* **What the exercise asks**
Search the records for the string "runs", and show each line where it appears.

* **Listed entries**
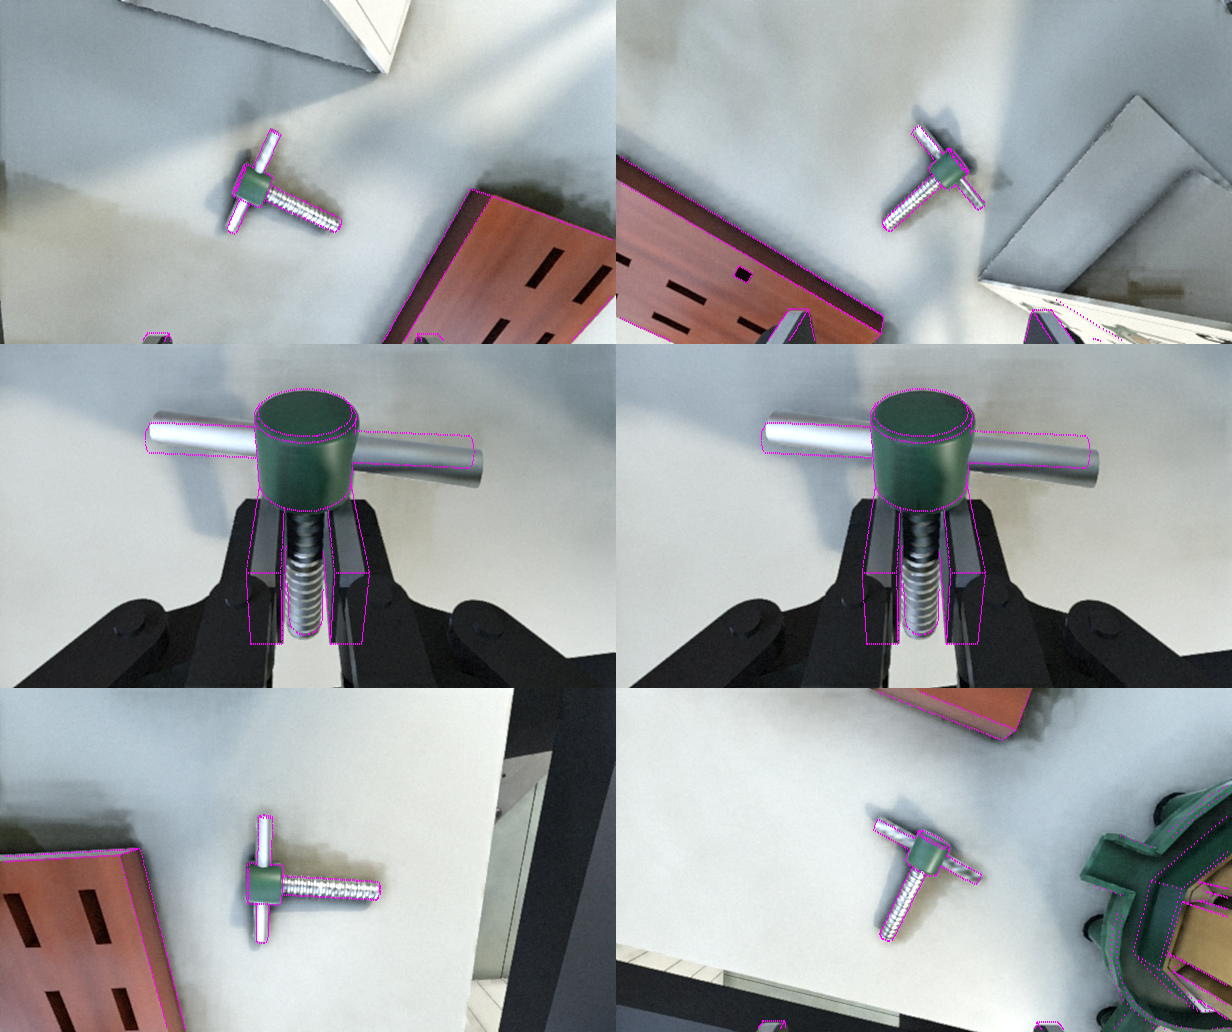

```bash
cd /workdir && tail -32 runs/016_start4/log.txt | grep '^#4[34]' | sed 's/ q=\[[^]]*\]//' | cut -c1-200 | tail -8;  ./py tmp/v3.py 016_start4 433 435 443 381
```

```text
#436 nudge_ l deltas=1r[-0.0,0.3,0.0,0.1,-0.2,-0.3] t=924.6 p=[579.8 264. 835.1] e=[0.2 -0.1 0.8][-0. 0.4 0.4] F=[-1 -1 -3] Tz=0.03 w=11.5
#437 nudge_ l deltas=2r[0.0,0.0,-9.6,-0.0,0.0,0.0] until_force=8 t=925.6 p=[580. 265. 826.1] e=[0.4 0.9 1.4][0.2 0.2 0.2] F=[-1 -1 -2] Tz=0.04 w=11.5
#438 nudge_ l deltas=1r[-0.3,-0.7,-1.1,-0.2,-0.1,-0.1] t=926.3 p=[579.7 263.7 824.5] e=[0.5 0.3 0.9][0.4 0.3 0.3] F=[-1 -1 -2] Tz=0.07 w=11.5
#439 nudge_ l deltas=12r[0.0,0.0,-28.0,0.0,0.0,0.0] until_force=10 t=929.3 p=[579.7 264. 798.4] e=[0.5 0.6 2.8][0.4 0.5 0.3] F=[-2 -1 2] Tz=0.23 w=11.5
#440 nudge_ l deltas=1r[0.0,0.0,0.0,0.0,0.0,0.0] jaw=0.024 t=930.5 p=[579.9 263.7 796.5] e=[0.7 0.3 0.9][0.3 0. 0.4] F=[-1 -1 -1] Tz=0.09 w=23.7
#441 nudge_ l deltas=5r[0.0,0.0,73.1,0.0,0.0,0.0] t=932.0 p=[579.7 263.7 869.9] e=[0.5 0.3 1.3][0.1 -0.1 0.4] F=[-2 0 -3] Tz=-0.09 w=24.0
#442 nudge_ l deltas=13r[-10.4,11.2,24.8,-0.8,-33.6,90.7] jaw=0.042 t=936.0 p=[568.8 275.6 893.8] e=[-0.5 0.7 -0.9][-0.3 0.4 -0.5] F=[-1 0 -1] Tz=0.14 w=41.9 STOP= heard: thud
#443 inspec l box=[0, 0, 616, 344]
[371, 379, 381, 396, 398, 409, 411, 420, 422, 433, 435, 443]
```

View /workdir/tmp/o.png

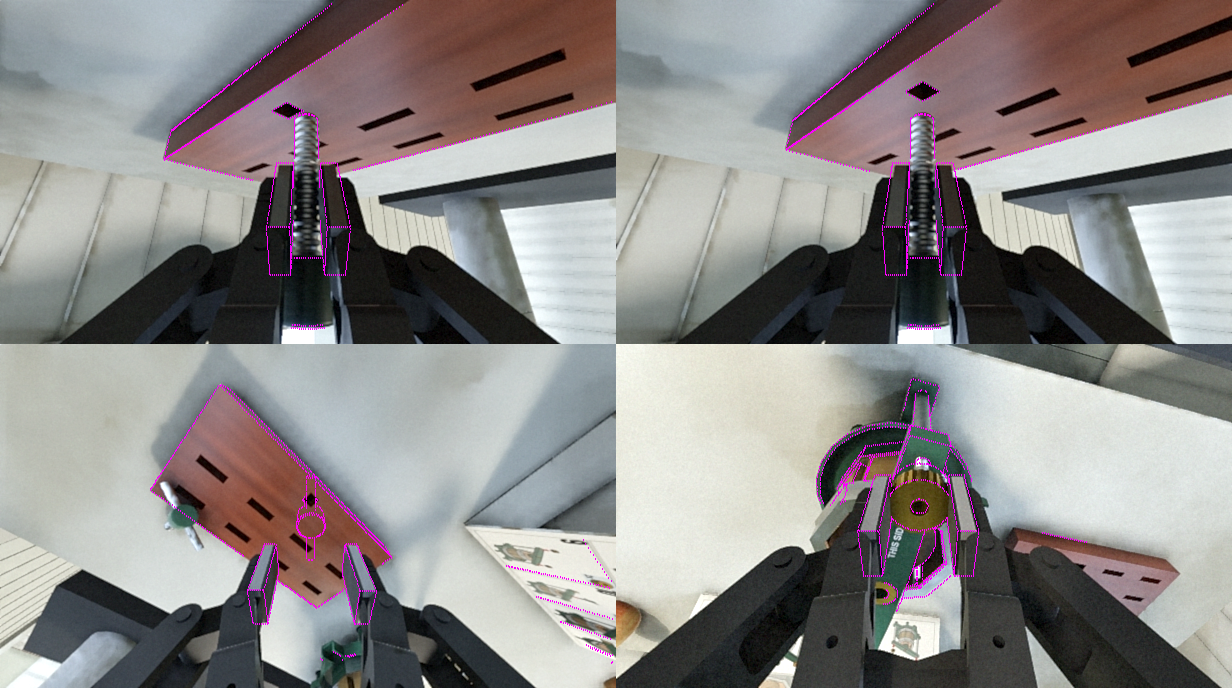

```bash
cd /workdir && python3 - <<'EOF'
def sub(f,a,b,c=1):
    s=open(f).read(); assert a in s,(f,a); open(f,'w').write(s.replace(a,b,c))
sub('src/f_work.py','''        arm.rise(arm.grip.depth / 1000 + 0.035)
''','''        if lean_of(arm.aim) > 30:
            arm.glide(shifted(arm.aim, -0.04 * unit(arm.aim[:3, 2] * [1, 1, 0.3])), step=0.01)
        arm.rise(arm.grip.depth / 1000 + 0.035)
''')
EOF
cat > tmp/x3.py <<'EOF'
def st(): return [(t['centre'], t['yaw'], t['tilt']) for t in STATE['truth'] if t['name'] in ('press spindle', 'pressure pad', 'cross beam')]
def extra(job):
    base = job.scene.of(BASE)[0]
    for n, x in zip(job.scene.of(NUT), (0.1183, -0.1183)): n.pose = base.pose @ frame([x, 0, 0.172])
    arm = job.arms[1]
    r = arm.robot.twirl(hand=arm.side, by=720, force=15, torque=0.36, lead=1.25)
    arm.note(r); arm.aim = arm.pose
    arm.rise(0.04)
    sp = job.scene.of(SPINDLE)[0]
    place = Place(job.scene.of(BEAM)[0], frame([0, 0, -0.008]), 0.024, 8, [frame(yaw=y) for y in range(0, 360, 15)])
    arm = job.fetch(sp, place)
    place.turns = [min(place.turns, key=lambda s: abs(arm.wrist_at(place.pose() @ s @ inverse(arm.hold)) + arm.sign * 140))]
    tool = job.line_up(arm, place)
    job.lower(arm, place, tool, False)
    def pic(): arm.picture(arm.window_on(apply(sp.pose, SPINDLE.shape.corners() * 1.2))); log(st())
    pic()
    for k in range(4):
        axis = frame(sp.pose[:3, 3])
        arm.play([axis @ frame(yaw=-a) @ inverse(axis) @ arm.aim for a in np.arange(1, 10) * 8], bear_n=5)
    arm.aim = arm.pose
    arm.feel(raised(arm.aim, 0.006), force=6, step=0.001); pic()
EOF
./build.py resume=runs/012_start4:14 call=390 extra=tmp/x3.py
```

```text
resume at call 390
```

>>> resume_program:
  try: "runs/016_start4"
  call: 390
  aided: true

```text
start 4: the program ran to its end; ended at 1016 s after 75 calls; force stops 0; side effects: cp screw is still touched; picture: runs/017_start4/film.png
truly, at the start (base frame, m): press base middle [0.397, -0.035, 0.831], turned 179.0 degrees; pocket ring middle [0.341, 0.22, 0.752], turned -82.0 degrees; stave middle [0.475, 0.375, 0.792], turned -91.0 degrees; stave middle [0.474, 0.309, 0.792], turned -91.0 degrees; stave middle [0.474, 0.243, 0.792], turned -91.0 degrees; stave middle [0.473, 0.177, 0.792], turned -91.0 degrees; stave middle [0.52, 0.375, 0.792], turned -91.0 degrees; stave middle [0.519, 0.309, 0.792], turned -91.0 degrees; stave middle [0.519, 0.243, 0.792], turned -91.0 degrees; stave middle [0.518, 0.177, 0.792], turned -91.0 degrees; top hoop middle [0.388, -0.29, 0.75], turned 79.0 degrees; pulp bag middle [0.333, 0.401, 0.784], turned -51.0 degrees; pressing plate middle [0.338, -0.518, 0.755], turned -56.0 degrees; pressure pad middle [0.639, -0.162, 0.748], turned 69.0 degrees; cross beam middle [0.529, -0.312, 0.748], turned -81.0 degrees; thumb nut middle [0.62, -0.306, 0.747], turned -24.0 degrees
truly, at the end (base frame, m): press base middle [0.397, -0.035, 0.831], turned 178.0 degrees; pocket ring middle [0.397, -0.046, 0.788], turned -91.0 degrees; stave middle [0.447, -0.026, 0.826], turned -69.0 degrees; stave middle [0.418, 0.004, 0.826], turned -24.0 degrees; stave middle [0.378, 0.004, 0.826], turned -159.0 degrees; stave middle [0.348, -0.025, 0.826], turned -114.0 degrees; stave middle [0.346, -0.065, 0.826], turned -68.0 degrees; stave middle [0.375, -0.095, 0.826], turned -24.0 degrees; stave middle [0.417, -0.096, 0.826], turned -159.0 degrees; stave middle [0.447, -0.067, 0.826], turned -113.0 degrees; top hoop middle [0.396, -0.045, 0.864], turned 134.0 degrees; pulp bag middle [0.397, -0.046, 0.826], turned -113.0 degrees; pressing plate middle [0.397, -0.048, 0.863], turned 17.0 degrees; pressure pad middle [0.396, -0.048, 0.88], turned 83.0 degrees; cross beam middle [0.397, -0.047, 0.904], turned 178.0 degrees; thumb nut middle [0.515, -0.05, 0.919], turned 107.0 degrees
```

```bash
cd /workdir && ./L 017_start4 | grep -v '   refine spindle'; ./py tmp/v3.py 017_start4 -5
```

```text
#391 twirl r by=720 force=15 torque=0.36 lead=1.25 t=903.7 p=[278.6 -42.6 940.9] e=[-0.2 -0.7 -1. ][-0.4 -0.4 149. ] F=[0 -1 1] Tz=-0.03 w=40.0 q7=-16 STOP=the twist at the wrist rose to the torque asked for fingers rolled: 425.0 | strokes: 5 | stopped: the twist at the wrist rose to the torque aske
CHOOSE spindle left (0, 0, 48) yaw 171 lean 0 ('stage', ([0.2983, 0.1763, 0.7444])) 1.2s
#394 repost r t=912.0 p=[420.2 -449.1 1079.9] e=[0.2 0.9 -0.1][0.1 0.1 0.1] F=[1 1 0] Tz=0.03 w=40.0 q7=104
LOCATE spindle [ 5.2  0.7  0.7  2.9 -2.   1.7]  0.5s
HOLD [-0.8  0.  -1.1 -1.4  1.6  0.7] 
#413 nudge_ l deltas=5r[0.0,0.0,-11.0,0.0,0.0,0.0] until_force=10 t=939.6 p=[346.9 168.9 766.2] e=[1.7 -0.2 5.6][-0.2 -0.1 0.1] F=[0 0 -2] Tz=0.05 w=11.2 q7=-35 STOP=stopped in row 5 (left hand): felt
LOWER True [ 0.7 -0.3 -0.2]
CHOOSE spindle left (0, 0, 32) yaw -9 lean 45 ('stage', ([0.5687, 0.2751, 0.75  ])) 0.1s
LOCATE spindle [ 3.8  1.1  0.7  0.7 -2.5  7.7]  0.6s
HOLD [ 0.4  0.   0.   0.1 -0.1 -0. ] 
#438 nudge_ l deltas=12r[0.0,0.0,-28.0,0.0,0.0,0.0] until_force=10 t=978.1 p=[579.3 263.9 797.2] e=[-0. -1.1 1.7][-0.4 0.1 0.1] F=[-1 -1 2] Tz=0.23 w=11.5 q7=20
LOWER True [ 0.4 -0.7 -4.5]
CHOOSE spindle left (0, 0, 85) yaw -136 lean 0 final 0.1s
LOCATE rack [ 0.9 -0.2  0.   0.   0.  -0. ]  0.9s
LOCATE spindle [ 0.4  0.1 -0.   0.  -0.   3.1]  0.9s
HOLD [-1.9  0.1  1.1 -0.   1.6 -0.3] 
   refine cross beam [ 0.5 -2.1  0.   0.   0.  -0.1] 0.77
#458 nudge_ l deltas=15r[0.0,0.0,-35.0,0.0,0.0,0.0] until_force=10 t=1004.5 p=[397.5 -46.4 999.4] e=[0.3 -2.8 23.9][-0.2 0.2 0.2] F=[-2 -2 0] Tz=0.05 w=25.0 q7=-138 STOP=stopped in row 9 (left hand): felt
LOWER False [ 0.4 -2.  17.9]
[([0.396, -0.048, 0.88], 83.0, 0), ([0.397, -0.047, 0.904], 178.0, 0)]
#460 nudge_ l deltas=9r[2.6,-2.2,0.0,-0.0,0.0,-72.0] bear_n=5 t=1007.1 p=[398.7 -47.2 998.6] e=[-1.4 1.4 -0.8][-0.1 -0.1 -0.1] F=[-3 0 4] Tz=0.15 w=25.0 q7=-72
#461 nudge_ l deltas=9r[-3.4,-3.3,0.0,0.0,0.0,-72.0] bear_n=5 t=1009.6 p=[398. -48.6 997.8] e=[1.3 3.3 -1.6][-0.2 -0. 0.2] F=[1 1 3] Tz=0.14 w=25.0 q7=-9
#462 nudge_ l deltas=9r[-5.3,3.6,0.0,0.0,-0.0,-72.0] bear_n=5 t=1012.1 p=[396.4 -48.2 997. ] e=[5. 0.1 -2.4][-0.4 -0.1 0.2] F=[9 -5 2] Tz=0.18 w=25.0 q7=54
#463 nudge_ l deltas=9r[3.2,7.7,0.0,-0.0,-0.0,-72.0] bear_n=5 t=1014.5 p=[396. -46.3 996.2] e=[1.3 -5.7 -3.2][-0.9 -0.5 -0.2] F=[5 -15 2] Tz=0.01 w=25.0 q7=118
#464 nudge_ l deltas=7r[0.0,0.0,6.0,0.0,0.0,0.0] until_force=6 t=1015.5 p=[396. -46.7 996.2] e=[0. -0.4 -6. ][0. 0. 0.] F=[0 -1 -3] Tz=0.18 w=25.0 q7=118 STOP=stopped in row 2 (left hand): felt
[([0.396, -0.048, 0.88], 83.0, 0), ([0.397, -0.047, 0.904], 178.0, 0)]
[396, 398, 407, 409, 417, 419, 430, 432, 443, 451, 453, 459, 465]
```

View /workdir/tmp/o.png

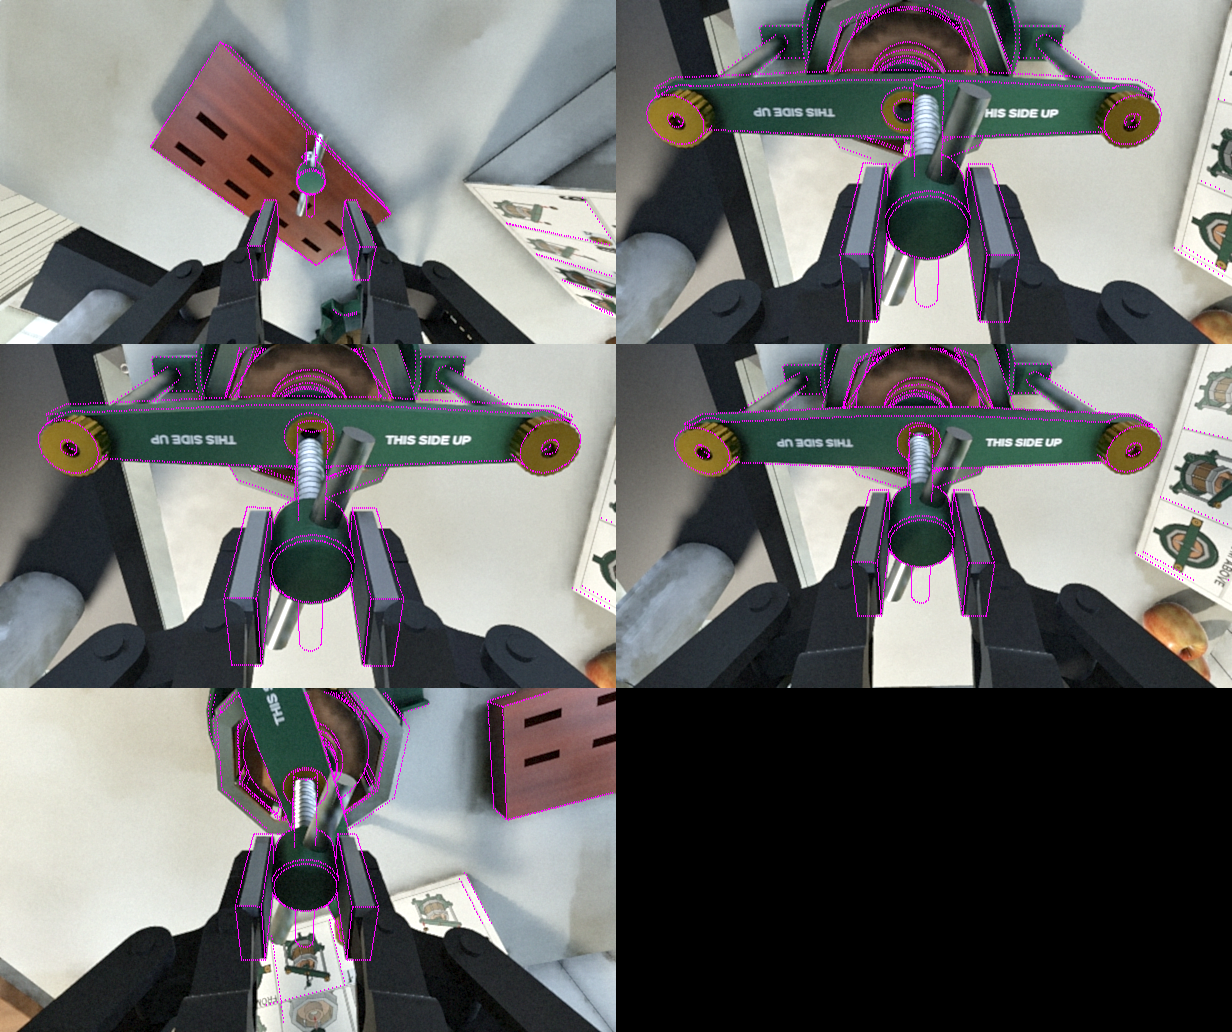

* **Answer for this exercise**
cd /workdir && tail -32 runs/016_start4/log.txt | grep '^#4[34]' | sed 's/ q=\[[^]]*\]//' | cut -c1-200 | tail -8;  ./py tmp/v3.py 016_start4 433 435 443 381
./build.py resume=runs/012_start4:14 call=390 extra=tmp/x3.py
  try: "runs/016_start4"
start 4: the program ran to its end; ended at 1016 s after 75 calls; force stops 0; side effects: cp screw is still touched; picture: runs/017_start4/film.png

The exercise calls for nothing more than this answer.